I’ve really enjoy writing queries in RethinkDB’s [REQL language](https://rethinkdb.com/docs/introduction-to-reql/)

> ‘r.table(“users”).filter(u => u(“email”).match(“.*@gmail.com$”)).run(conn)’


Knex syntax (http://knexjs.org/) is reasonable. It's basically method chaining.


mongodb is so well integrated with Javascript and JSON. db.collection().find({}) is just so fluent.

I find all those capitalized functions in Fauna weird. In most C based languages like Javascript functions are lowercase.

Would it be possible for the Fauna JS wrapper to also accept lowercased functions?


any idea how to lowercase all those capitalized functions?


> Maybe that could be changed with: let { Create, Collection} = q

Yeah, I do that all the time. It makes FQL code much cleaner.


Capitalized method names are pretty common


Indeed. Maybe not in the JS world though.

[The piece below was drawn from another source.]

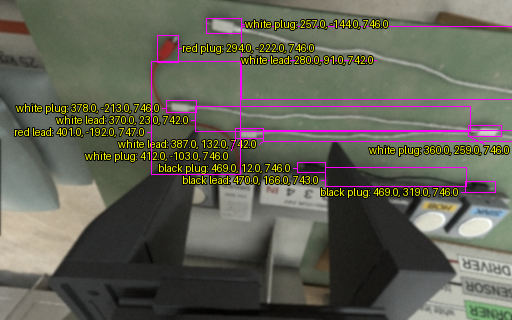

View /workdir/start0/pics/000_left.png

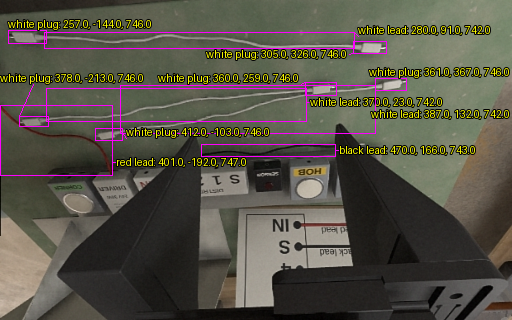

Its an interesting product. For someone using Aurora Postgres though, it leaves lots of unanswered questions about compatibility. This page they link to is basically a landing page with no details: https://fauna.com/postgres.

My read on this is "if you already use postgres don't migrate, but if you want to use us for a new application that is a good fit."


> It offers GraphQL and FQL (Fauna Query Language) interfaces instead of SQL.

I hate that it's this way but it is: all software-aware companies I've worked for won't look at something they can't attach at least a clunky, slow as all hell SQL interface too. And any overhead to do that doesn't make business sense.


There is no comparison really possible here. One supports MySql/Postgres SQL syntax and the other support GraphQL and a made up QL. This "comparison" is really only useful for greenfield development.


It is primarily an architectural and operational comparison.


Does Fauna support inner joins yet?

I understand that companies with enormous data sets can't afford to use joins at all, but I've yet to work somewhere where a properly indexed RDS/Aurora db wasn't able to make use of them just fine. Almost all of my queries beyond simple CRUD reads rely heavily on inner/right joins, and last time I spoke with someone at Fauna, they said that their query logic wouldn't be able to support what my query was doing.

I'm rooting for DB alternatives, but unless a new contender can be as unconstrained as an RDBMS, it's very hard to move.


> Does Fauna support inner joins yet?

You can achieve the same thing, although maybe not in the way you're expecting since FQL is not SQL.

See this introduction I wrote about joins in Fauna:

https://fauna.com/blog/core-fql-concepts-part-5-joins#replic...


Have the latencies of Fauna improved? It used to be 1-100ms range [0] for a query which is absolutely not the same ballpark to compare to any existing database as they usually are an order of magnitude lower but that also probably because they don’t use HTTP which I understand Fauna uses.